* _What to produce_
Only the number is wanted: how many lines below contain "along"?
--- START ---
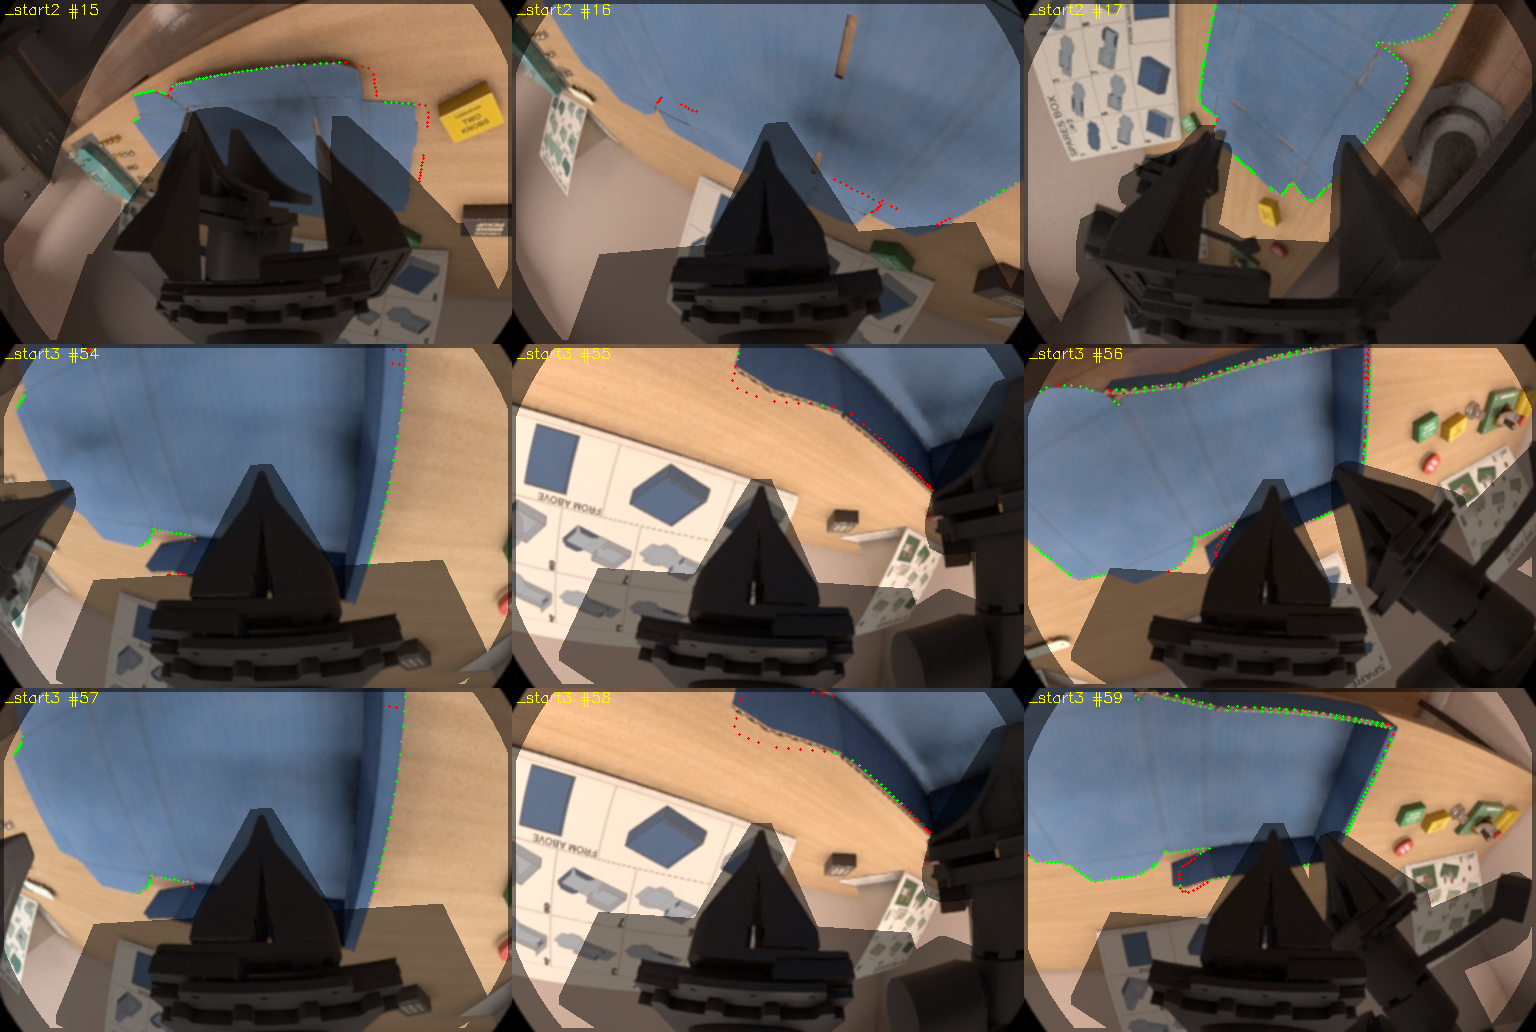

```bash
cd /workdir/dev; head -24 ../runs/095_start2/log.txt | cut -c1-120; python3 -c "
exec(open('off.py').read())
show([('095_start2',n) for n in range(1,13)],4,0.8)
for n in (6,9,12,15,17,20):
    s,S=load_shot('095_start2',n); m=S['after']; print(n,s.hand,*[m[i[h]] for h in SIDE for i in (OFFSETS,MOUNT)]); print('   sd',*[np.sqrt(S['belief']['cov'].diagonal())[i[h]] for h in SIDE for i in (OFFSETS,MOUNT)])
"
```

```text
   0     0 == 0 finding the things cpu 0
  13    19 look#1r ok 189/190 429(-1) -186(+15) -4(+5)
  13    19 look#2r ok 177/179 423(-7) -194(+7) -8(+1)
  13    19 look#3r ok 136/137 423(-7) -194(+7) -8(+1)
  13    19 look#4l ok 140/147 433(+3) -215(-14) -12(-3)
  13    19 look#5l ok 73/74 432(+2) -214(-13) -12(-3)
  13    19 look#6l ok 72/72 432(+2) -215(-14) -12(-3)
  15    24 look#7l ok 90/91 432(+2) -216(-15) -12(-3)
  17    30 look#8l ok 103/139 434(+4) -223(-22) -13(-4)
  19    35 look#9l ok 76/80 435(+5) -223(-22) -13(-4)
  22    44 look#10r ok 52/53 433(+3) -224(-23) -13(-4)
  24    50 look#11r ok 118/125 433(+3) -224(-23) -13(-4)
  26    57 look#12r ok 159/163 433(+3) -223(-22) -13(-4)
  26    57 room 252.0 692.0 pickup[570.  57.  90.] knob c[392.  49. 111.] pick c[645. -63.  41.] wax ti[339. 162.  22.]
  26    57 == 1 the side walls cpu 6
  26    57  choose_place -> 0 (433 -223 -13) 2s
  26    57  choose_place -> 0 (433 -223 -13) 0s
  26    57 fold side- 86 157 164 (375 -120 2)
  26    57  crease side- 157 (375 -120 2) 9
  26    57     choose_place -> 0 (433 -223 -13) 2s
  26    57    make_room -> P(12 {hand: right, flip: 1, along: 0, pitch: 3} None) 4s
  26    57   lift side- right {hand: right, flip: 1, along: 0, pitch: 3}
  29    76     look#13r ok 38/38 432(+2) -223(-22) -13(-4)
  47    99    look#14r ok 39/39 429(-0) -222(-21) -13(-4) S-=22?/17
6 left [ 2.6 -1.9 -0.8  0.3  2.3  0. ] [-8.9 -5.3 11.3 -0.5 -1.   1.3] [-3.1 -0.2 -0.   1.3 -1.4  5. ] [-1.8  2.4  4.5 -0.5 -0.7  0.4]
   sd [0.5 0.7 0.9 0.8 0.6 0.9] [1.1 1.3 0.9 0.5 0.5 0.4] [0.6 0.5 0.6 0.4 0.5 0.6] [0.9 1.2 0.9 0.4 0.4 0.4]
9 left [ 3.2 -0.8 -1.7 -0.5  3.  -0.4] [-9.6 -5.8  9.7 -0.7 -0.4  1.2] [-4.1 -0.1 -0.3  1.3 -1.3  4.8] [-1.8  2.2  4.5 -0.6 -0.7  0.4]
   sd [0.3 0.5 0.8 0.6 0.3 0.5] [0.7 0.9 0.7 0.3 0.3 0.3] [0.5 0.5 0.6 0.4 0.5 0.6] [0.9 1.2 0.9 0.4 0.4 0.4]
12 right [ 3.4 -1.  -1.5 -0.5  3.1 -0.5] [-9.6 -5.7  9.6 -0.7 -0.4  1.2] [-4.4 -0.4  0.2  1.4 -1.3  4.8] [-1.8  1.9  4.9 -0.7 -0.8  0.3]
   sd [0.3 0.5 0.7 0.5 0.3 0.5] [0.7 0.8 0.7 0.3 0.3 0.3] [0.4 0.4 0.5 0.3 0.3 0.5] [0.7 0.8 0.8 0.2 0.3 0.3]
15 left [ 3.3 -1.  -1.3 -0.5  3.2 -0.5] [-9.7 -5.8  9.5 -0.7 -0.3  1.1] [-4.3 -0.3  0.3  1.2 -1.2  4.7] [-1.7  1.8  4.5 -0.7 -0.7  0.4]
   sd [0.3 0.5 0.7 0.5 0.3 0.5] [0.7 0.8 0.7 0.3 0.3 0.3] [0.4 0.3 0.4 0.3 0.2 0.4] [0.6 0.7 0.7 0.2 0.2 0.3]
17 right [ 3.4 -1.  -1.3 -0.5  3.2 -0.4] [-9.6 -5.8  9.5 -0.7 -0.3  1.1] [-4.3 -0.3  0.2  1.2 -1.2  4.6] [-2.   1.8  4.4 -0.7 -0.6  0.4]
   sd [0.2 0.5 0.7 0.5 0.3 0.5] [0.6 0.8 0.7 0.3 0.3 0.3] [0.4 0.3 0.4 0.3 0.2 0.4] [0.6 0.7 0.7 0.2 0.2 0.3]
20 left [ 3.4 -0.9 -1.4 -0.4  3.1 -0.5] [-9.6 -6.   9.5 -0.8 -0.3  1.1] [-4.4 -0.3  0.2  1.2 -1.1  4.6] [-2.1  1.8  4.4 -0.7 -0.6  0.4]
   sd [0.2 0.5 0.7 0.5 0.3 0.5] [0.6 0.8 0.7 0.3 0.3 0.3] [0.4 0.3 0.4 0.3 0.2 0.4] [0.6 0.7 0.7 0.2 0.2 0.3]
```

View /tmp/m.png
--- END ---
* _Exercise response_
2